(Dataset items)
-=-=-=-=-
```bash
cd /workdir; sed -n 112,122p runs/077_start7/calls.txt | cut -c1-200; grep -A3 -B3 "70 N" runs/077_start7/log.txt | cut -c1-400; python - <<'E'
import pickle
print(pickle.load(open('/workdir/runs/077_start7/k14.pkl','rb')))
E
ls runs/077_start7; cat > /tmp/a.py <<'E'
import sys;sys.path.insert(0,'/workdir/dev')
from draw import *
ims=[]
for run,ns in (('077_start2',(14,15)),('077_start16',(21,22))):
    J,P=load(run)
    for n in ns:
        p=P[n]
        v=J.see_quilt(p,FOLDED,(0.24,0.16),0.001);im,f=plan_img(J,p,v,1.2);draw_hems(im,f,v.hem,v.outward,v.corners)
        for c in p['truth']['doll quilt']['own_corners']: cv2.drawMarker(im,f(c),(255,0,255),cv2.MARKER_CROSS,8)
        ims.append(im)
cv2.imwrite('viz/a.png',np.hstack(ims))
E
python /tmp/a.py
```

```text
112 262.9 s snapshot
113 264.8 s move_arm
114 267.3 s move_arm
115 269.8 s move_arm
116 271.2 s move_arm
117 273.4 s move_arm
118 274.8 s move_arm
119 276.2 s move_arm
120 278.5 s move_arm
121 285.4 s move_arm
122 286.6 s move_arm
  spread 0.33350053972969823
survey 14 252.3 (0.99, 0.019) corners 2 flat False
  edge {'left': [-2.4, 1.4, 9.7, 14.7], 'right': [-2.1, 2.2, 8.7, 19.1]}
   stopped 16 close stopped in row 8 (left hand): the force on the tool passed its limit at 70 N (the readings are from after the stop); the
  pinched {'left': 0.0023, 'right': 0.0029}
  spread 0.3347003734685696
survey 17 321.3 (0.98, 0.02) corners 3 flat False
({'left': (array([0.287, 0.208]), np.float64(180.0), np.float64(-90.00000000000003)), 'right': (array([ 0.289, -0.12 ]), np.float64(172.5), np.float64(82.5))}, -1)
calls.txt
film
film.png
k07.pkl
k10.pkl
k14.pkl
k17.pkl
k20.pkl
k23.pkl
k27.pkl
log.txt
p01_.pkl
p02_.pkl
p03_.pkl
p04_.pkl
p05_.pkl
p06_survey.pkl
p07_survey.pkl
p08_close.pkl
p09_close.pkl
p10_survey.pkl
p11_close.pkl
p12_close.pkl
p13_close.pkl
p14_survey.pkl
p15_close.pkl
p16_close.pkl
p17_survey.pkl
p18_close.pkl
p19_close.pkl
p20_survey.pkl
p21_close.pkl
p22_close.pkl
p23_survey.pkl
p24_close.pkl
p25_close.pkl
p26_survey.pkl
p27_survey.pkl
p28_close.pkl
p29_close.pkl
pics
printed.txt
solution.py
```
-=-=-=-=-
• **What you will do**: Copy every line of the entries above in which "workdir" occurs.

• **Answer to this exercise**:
cd /workdir; sed -n 112,122p runs/077_start7/calls.txt | cut -c1-200; grep -A3 -B3 "70 N" runs/077_start7/log.txt | cut -c1-400; python - <<'E'
print(pickle.load(open('/workdir/runs/077_start7/k14.pkl','rb')))
import sys;sys.path.insert(0,'/workdir/dev')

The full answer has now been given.